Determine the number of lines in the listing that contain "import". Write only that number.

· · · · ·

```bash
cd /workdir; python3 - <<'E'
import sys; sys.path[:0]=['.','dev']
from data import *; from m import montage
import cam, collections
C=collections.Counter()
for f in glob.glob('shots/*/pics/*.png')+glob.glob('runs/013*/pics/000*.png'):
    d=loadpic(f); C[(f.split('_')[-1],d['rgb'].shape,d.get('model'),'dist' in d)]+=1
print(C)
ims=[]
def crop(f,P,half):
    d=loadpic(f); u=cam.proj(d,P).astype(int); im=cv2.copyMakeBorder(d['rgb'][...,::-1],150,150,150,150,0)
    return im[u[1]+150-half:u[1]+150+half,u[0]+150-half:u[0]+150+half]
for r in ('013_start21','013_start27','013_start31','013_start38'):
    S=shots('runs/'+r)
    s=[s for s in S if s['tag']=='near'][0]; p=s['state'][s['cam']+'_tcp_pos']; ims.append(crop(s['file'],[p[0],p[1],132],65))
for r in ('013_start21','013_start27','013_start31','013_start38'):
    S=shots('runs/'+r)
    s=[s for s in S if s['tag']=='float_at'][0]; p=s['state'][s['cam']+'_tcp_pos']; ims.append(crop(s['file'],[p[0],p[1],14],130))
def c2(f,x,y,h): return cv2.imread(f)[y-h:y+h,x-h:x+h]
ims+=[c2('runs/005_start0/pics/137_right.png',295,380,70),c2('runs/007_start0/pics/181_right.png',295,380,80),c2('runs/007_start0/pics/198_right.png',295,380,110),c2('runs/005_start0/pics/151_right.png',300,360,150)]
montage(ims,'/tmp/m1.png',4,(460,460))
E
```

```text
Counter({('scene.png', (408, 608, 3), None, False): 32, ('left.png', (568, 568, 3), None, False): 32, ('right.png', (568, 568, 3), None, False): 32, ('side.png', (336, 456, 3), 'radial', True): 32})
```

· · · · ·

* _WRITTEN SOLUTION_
3